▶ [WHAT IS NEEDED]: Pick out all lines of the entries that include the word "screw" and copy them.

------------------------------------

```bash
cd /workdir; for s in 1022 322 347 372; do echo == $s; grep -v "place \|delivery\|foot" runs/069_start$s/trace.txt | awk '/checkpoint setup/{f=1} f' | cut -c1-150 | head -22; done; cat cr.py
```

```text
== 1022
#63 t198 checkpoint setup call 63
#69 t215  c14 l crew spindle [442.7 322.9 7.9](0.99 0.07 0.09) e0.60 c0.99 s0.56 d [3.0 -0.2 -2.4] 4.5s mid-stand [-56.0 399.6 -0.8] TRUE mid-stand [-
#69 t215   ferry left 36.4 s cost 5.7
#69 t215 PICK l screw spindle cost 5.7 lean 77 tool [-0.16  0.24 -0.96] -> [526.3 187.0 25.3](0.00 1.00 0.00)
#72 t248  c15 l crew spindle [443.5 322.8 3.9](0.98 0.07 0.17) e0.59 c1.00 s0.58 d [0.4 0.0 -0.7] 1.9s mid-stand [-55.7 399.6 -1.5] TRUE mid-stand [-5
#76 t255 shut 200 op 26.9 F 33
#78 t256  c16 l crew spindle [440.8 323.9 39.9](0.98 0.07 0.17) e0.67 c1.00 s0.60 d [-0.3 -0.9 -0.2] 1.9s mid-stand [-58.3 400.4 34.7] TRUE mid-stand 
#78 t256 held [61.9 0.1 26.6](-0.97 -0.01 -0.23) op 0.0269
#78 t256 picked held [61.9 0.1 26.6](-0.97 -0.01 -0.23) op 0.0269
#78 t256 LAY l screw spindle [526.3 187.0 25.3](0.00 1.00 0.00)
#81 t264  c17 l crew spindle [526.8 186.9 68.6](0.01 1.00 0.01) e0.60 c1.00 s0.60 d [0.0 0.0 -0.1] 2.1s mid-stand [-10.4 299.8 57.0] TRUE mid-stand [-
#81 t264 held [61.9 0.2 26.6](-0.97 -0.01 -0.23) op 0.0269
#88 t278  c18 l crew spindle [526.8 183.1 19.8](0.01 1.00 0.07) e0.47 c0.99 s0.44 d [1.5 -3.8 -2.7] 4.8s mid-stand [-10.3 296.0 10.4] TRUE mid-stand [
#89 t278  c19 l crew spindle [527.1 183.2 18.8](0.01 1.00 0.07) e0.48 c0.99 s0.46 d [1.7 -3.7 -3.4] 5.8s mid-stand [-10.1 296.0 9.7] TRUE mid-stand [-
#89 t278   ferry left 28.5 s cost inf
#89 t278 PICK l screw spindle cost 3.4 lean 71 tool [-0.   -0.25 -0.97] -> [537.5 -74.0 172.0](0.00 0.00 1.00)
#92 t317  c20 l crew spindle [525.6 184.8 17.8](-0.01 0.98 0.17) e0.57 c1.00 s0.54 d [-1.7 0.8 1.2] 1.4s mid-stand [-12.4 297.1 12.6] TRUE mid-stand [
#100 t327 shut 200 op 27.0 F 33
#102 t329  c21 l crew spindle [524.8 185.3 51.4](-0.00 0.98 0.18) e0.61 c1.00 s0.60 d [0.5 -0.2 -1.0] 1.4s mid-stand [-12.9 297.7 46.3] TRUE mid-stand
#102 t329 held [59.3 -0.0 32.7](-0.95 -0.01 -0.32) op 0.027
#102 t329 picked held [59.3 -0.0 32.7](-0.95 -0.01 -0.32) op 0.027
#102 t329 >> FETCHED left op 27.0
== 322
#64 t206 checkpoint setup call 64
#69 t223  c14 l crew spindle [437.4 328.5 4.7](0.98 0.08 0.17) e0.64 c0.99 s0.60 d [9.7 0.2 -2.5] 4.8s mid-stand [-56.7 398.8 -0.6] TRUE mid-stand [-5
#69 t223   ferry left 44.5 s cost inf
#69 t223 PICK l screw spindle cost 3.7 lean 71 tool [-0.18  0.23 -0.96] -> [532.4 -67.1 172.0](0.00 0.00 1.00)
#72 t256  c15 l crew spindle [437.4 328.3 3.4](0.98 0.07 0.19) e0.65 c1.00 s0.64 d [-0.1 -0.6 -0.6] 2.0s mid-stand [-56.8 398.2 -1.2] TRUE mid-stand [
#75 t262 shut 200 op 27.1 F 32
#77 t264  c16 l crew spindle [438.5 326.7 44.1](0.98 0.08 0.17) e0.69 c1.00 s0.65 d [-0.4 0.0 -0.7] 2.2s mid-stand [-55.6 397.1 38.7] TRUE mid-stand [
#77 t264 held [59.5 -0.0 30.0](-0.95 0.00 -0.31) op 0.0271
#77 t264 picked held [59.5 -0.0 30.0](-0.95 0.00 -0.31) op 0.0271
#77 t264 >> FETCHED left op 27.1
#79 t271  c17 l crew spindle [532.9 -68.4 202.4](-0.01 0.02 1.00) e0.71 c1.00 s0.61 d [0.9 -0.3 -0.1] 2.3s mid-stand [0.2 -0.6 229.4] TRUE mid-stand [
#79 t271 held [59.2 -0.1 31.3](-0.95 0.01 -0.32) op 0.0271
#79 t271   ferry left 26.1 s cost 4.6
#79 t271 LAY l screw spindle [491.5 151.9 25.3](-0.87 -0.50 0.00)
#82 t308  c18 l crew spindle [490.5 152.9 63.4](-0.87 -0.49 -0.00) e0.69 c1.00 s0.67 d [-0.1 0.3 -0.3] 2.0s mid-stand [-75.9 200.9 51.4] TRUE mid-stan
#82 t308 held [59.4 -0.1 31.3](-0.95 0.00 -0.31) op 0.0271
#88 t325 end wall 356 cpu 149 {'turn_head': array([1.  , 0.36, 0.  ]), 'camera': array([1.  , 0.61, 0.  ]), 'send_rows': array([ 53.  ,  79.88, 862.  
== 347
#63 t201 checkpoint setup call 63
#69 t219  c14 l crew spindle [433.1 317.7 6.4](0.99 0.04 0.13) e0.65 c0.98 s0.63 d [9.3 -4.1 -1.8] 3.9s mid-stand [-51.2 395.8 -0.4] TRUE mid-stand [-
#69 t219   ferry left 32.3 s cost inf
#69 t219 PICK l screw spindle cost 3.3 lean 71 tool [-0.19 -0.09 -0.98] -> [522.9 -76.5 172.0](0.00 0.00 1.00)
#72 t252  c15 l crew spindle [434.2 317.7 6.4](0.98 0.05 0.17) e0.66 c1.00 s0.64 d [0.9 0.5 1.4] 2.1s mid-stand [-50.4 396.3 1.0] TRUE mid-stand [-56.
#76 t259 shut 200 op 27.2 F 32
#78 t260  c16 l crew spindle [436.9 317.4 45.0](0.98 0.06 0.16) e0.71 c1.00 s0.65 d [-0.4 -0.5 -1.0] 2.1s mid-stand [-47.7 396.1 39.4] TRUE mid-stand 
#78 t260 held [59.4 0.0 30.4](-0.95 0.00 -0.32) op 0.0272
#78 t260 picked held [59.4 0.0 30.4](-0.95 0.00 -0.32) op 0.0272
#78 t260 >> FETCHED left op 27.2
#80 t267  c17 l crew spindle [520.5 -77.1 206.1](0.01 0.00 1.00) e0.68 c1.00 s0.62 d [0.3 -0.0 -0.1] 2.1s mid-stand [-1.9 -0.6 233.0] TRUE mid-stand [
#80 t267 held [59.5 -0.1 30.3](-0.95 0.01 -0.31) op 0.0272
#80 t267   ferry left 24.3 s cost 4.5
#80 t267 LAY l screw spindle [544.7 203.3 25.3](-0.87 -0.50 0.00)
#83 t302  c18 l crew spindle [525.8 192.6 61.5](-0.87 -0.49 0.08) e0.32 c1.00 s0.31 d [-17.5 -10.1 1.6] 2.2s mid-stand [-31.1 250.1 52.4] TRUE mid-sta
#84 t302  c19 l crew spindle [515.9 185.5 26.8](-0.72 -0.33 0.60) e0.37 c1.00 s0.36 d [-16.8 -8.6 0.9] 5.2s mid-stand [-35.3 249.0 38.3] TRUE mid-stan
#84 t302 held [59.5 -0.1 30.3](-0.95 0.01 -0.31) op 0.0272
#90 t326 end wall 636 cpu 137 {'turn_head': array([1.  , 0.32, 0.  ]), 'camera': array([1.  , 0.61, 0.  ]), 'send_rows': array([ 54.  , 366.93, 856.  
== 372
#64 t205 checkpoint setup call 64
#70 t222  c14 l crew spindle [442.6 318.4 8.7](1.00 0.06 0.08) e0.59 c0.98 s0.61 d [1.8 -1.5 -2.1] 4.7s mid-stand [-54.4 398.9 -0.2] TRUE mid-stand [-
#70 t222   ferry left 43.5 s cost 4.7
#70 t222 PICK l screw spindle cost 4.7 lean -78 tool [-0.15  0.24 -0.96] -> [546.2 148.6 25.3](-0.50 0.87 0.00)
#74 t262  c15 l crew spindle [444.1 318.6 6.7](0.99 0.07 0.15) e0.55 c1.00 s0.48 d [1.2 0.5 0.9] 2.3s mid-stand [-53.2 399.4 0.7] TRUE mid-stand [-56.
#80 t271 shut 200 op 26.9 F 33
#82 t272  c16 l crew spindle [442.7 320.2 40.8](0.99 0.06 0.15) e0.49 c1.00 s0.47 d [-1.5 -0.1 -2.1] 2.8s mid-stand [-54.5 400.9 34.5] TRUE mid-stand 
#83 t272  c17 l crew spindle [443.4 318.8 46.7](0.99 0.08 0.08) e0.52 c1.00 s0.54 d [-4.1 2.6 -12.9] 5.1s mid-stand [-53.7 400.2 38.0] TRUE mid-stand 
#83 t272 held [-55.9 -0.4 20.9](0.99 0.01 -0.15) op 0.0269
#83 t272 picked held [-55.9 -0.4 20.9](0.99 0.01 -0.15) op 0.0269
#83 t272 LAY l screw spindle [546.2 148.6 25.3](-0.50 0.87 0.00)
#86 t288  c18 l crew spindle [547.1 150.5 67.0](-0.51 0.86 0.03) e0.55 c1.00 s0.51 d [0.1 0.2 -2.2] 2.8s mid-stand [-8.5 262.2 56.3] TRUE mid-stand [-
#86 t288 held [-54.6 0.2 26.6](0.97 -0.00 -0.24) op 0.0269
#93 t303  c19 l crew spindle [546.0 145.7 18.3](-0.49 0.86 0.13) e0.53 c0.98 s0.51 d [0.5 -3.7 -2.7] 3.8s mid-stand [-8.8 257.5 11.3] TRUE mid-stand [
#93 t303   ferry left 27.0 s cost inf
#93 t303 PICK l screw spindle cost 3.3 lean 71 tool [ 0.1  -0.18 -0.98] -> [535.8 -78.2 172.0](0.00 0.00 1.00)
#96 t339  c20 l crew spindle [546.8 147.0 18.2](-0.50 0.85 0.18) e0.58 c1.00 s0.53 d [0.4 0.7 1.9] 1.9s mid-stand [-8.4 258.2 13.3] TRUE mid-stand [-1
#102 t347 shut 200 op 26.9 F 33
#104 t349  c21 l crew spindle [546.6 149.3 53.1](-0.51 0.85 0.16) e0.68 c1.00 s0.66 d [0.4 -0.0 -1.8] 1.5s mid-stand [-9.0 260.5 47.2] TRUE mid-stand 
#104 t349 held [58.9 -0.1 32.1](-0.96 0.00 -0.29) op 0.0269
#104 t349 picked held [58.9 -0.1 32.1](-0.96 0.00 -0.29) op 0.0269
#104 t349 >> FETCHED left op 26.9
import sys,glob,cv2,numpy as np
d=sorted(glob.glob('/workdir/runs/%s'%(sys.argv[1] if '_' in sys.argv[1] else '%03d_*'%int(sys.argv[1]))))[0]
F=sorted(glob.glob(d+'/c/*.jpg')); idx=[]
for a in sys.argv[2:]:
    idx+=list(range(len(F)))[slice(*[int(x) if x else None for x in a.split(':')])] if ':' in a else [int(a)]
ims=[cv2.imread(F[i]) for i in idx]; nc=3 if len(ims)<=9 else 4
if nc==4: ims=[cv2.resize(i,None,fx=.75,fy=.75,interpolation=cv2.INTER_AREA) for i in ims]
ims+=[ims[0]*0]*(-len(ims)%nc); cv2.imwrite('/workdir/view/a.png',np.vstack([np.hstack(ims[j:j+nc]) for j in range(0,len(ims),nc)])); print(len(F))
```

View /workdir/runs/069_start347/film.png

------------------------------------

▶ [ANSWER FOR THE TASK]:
#69 t215 PICK l screw spindle cost 5.7 lean 77 tool [-0.16  0.24 -0.96] -> [526.3 187.0 25.3](0.00 1.00 0.00)
#78 t256 LAY l screw spindle [526.3 187.0 25.3](0.00 1.00 0.00)
#89 t278 PICK l screw spindle cost 3.4 lean 71 tool [-0.   -0.25 -0.97] -> [537.5 -74.0 172.0](0.00 0.00 1.00)
#69 t223 PICK l screw spindle cost 3.7 lean 71 tool [-0.18  0.23 -0.96] -> [532.4 -67.1 172.0](0.00 0.00 1.00)
#79 t271 LAY l screw spindle [491.5 151.9 25.3](-0.87 -0.50 0.00)
#69 t219 PICK l screw spindle cost 3.3 lean 71 tool [-0.19 -0.09 -0.98] -> [522.9 -76.5 172.0](0.00 0.00 1.00)
#80 t267 LAY l screw spindle [544.7 203.3 25.3](-0.87 -0.50 0.00)
#70 t222 PICK l screw spindle cost 4.7 lean -78 tool [-0.15  0.24 -0.96] -> [546.2 148.6 25.3](-0.50 0.87 0.00)
#83 t272 LAY l screw spindle [546.2 148.6 25.3](-0.50 0.87 0.00)
#93 t303 PICK l screw spindle cost 3.3 lean 71 tool [ 0.1  -0.18 -0.98] -> [535.8 -78.2 172.0](0.00 0.00 1.00)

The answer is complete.